Butler thus moved to AOSTRA, and constructe­d an Undergroun­d Test Facility where he built his pilot plant with funding from Alberta’s Heritage Fund and a number of other oil companies, who obviously believed in the potential of the technology.

So AOSTRA, thanks to Dr. Butler, did indeed play a significan­t role. But the key factor was the vision and drive of one man, who would not have come up with the idea unless he had worked at Imperial. This was a very rare case where a “winner” picked government.

Meanwhile the notion that AOSTRA provides a justificat­ion or blueprint for more government innovation policy is profoundly flawed. The basic problem for oilsands production research has always been simple: how to separate the oil from the sand economical­ly. That is quite different from government boosting the vague notion of “innovation.” The insuperabl­e problem is whose ideas to pick.

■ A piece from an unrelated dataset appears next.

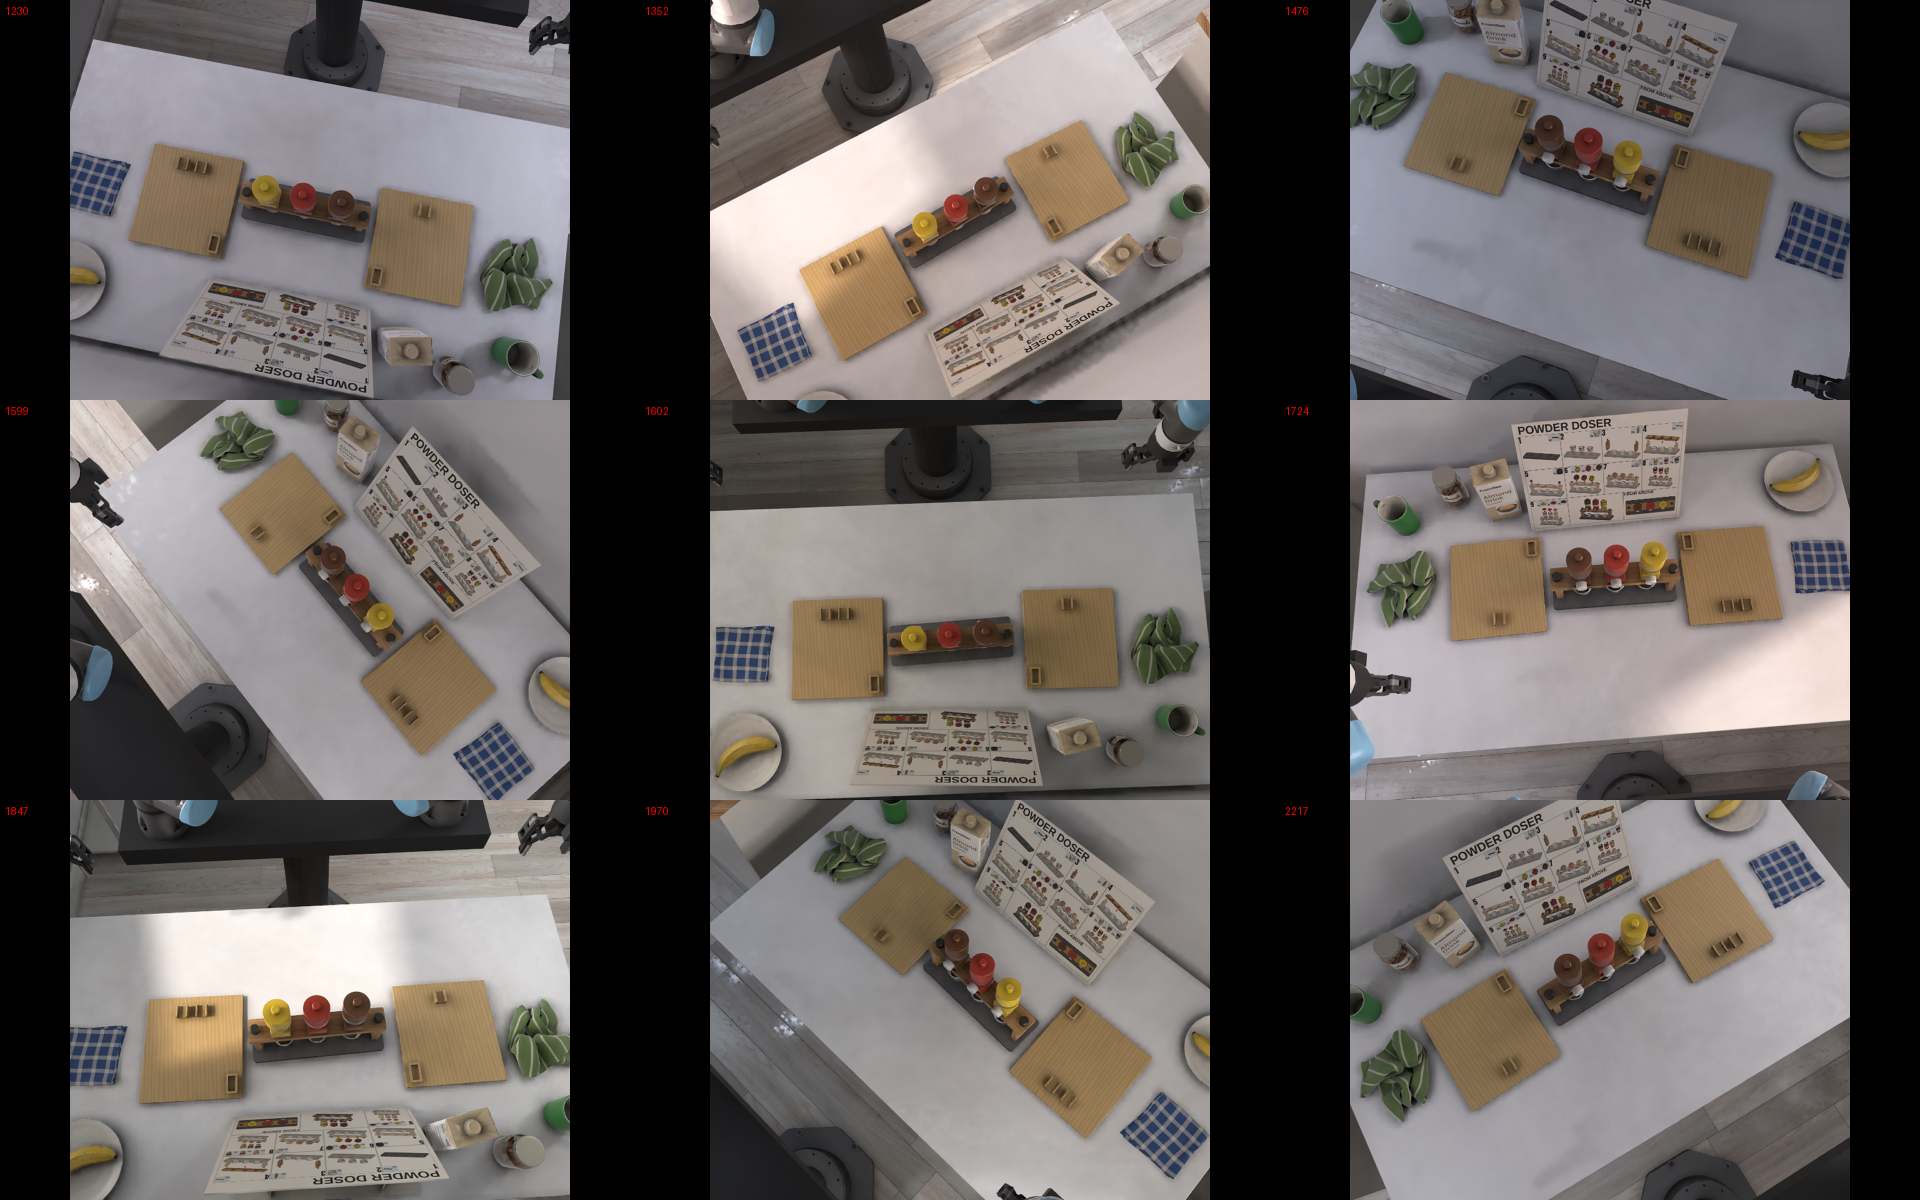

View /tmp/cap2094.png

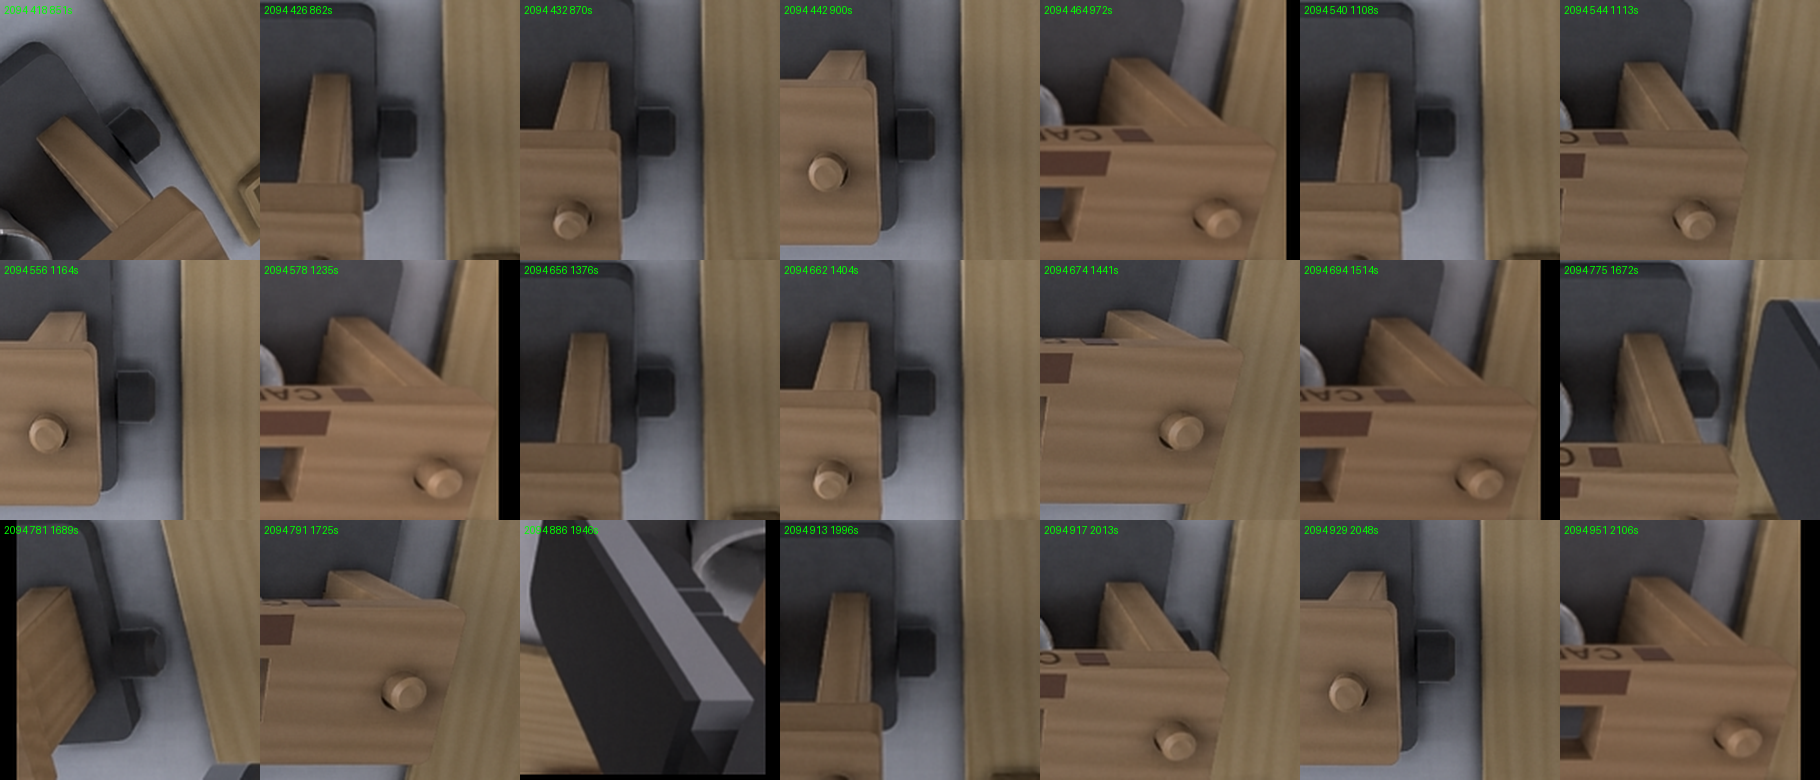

For every Roger Butler there are many more Malcolm Bricklins waiting to foist their gull-winged dreams on gullible government­s.

And there are myriad failures to balance against AOSTRA’S role in SAGD. The national energy program stimulated innovation­s in hugely expensive Arctic offshore drilling platforms that were eventually sold off for cents on the dollar. Peter Lougheed’s attempts at promoting diversific­ation provided multiple failures. Government support for B.C.’S Ballard Power, which was supposed to lead us all to a hydrogen-fuelled future, ended up down the drain. And no innovation failure can rank with the current unravellin­g of government­s’ support for wind and solar power, which are expensive, unreliable and disruptive.

Choices about where to put taxpayers’ money are inevitably constraine­d not just by not knowing where new ideas will appear, but by shifting political priorities and the burdens of bureaucrat­ic oversight. Those problems cannot be wished, or washed, away with positive verbiage, or with recommenda­tions for — yet more — arm’s-length agencies. Promoting clusters has been on the innovation agenda for at least a quarter-century, with remarkably little success. What next? Super duper clusters?

Government­s can’t promote success, but they want to be associated with it, and even successful companies find it hard to turn down free money. After all, they can’t afford to make an enemy of government. Government can hurt them, as the oil industry knows only too well. A related problem is that every developed country on earth is concentrat­ing on the same sectors — AI, electrifie­d autonomous vehicles, genomics, etc., etc. — just as they once all decided to support aerospace and automobile­s, with less-than-stellar results.

What innovation policy is primarily, and inevitably, about is government-assisted taxpayer drainage.